Este comportamiento supone un freno a la recuperación de la economía española y representa la supervivencia de los más conservadores «grupos de poder» que vienen mediatizando el futuro de nuestro país desde hace décadas. Ante tal situación, las autoridades europeas están impulsando una nueva Acta Única que, como la primera, avance en la integración de los mercados nacionales en uno único europeo.

Por otra parte, los comportamientos anticompetitivos se observan también en mercados clave que fueron privatizados en los años noventa pero que no han sufrido una rerregulación oportuna que facilite la entrada y la competencia de nuevos agentes. En este caso, la responsabilidad sigue recayendo en el sector público, que no ha hecho uso de su poder de regulación.

Esta crisis representa la ocasión oportuna a las autoridades españolas para resituar estos mercados bajo los requisitos de la competencia y la concurrencia, pasando por encima de los intereses creados. No existe pues un cambio más netamente progresista en política económica que la lucha contra estos grupos de poder que obtienen rentas extraordinarias a fuerza de exprimir a los consumidores y cuya protección legal no tiene nada que ver con el necesario apoyo que deben dar las autoridades a los más débiles. Además, tal agenda reformista supondría la mejor política de apoyo a los emprendedores, centrada en la apertura de los mercados a la concurrencia de nuevos entrantes.

Por todo ello, el país necesita intensificar la cultura procompetencia que debe impregnar el conjunto de la actividad empresarial. En este sentido, se debería intensificar la dotación y la capacidad de la Comisión Nacional de la Competencia para hacer frente a los comportamientos empresariales contra el mercado, particularmente cuando la estructura empresarial del país sigue denotando un reducido respeto por la competencia y la presencia de oligopolios en algunos sectores estratégicos supone un freno al desarrollo económico del país. Así, la propuesta gubernamental de fusionar los organismos sectoriales con la Comisión Nacional de la Competencia podría suponer un duro golpe a las políticas procompetencia en nuestro país.
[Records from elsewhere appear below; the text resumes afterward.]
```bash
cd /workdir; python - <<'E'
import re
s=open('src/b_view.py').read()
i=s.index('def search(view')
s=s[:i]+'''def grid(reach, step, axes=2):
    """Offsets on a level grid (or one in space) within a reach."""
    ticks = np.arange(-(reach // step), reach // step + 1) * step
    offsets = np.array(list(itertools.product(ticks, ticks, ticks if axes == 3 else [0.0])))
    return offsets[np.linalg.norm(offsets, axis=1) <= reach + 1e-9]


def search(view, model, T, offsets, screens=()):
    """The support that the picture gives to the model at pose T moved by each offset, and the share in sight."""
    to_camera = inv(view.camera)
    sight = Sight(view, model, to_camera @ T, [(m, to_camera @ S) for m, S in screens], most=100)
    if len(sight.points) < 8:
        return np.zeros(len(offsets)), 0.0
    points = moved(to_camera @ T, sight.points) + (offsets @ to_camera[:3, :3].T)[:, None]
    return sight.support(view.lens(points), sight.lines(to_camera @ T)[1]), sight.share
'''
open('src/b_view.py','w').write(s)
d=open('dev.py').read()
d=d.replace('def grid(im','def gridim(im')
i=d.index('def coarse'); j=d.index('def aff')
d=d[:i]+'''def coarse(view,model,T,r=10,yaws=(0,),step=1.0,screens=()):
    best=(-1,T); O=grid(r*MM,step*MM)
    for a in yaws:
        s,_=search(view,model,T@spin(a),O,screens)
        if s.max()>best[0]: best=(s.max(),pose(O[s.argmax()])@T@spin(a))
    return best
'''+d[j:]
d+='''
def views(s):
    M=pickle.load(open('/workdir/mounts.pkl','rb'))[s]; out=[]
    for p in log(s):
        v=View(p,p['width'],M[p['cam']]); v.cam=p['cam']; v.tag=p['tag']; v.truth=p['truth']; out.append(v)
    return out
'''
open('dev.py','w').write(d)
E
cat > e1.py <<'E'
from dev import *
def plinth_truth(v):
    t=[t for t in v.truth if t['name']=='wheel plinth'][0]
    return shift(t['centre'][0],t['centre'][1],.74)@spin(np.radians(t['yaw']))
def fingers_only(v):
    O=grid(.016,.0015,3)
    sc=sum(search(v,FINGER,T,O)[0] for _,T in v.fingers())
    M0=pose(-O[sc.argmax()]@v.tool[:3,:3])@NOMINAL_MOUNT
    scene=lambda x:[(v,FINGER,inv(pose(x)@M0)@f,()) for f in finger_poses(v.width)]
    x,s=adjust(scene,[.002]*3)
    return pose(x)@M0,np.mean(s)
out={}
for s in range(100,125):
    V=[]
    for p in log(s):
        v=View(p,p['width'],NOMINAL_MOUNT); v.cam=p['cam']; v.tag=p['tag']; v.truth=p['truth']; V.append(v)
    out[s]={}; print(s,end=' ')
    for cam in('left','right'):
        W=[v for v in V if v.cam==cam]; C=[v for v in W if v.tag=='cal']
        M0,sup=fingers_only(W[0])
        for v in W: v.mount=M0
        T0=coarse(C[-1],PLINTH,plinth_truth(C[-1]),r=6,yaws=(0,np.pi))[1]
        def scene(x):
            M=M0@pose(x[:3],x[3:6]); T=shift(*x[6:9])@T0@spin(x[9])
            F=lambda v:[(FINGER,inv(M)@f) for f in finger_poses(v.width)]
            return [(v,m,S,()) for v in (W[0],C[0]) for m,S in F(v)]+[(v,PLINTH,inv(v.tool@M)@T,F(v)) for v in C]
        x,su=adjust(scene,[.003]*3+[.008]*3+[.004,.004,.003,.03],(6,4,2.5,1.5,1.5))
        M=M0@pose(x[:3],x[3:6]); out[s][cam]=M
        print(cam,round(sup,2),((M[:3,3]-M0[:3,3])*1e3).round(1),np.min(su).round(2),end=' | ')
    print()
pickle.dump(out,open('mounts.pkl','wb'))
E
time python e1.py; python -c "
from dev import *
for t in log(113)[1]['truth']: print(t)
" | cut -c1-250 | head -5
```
Por último, pero no por ello menos importante, dentro de una revisión profunda de la estructura empresarial, el país debe resolver el colapso del sistema judicial. El retraso de la toma de decisiones, la elevada litigiosidad intencionada, así como la reducida modernización del conjunto del sistema judicial, lo han convertido en un obstáculo para la reorientación permanente de la estructura económica. Se hace necesaria, pues, una revisión profunda de la dotación presupuestaria, de los mecanismos procesales, así como elevar la concurrencia competitiva, eliminando mercados cautivos que empeoran y retrasan la impartición de justicia. Sin duda, la reforma judicial exige de una concreción que se escapa a los objetivos de esta publicación, pero el país no podrá encuadrar un modelo de crecimiento sostenible hasta que no aborde en profundidad un poder que ha vivido ajeno a la modernización de otros poderes del Estado.